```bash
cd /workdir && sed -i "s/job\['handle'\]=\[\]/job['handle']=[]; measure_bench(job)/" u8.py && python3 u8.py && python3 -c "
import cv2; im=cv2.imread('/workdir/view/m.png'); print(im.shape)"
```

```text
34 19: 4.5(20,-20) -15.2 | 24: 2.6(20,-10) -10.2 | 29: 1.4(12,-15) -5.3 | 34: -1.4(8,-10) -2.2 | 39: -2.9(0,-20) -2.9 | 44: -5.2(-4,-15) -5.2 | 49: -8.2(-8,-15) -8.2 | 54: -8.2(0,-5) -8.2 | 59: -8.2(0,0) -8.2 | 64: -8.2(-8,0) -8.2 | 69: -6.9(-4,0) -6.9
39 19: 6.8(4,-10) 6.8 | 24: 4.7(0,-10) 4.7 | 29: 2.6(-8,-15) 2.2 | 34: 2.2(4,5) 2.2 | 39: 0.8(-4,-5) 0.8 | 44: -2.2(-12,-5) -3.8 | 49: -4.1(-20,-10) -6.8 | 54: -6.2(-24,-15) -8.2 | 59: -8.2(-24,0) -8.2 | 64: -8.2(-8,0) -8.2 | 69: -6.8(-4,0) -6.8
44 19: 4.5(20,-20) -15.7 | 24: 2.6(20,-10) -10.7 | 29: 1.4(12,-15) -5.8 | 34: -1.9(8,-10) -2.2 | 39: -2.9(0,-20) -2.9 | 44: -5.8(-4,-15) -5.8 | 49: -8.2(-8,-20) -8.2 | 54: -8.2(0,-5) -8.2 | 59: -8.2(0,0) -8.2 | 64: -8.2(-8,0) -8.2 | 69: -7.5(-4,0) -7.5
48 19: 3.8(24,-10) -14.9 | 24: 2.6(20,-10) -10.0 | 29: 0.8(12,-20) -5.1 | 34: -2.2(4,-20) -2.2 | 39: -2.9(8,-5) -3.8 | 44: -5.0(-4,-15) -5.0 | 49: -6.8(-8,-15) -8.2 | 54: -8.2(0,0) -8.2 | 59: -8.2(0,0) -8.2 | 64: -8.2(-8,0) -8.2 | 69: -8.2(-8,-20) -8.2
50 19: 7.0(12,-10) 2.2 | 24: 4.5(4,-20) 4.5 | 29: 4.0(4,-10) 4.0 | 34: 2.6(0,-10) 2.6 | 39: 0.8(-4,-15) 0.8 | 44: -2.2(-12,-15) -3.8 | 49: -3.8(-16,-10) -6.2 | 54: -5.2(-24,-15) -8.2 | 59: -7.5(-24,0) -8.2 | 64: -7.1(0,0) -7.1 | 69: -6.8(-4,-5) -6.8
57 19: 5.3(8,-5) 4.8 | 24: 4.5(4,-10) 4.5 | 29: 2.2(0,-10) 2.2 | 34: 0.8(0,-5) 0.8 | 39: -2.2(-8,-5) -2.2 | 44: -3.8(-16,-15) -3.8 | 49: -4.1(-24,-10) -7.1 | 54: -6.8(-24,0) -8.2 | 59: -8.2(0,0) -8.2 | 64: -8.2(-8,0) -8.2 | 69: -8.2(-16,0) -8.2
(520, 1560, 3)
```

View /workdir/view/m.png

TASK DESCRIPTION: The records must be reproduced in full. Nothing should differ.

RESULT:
```bash
cd /workdir && sed -i "s/job\['handle'\]=\[\]/job['handle']=[]; measure_bench(job)/" u8.py && python3 u8.py && python3 -c "
import cv2; im=cv2.imread('/workdir/view/m.png'); print(im.shape)"
```

```text
34 19: 4.5(20,-20) -15.2 | 24: 2.6(20,-10) -10.2 | 29: 1.4(12,-15) -5.3 | 34: -1.4(8,-10) -2.2 | 39: -2.9(0,-20) -2.9 | 44: -5.2(-4,-15) -5.2 | 49: -8.2(-8,-15) -8.2 | 54: -8.2(0,-5) -8.2 | 59: -8.2(0,0) -8.2 | 64: -8.2(-8,0) -8.2 | 69: -6.9(-4,0) -6.9
39 19: 6.8(4,-10) 6.8 | 24: 4.7(0,-10) 4.7 | 29: 2.6(-8,-15) 2.2 | 34: 2.2(4,5) 2.2 | 39: 0.8(-4,-5) 0.8 | 44: -2.2(-12,-5) -3.8 | 49: -4.1(-20,-10) -6.8 | 54: -6.2(-24,-15) -8.2 | 59: -8.2(-24,0) -8.2 | 64: -8.2(-8,0) -8.2 | 69: -6.8(-4,0) -6.8
44 19: 4.5(20,-20) -15.7 | 24: 2.6(20,-10) -10.7 | 29: 1.4(12,-15) -5.8 | 34: -1.9(8,-10) -2.2 | 39: -2.9(0,-20) -2.9 | 44: -5.8(-4,-15) -5.8 | 49: -8.2(-8,-20) -8.2 | 54: -8.2(0,-5) -8.2 | 59: -8.2(0,0) -8.2 | 64: -8.2(-8,0) -8.2 | 69: -7.5(-4,0) -7.5
48 19: 3.8(24,-10) -14.9 | 24: 2.6(20,-10) -10.0 | 29: 0.8(12,-20) -5.1 | 34: -2.2(4,-20) -2.2 | 39: -2.9(8,-5) -3.8 | 44: -5.0(-4,-15) -5.0 | 49: -6.8(-8,-15) -8.2 | 54: -8.2(0,0) -8.2 | 59: -8.2(0,0) -8.2 | 64: -8.2(-8,0) -8.2 | 69: -8.2(-8,-20) -8.2
50 19: 7.0(12,-10) 2.2 | 24: 4.5(4,-20) 4.5 | 29: 4.0(4,-10) 4.0 | 34: 2.6(0,-10) 2.6 | 39: 0.8(-4,-15) 0.8 | 44: -2.2(-12,-15) -3.8 | 49: -3.8(-16,-10) -6.2 | 54: -5.2(-24,-15) -8.2 | 59: -7.5(-24,0) -8.2 | 64: -7.1(0,0) -7.1 | 69: -6.8(-4,-5) -6.8
57 19: 5.3(8,-5) 4.8 | 24: 4.5(4,-10) 4.5 | 29: 2.2(0,-10) 2.2 | 34: 0.8(0,-5) 0.8 | 39: -2.2(-8,-5) -2.2 | 44: -3.8(-16,-15) -3.8 | 49: -4.1(-24,-10) -7.1 | 54: -6.8(-24,0) -8.2 | 59: -8.2(0,0) -8.2 | 64: -8.2(-8,0) -8.2 | 69: -8.2(-16,0) -8.2
(520, 1560, 3)
```

View /workdir/view/m.png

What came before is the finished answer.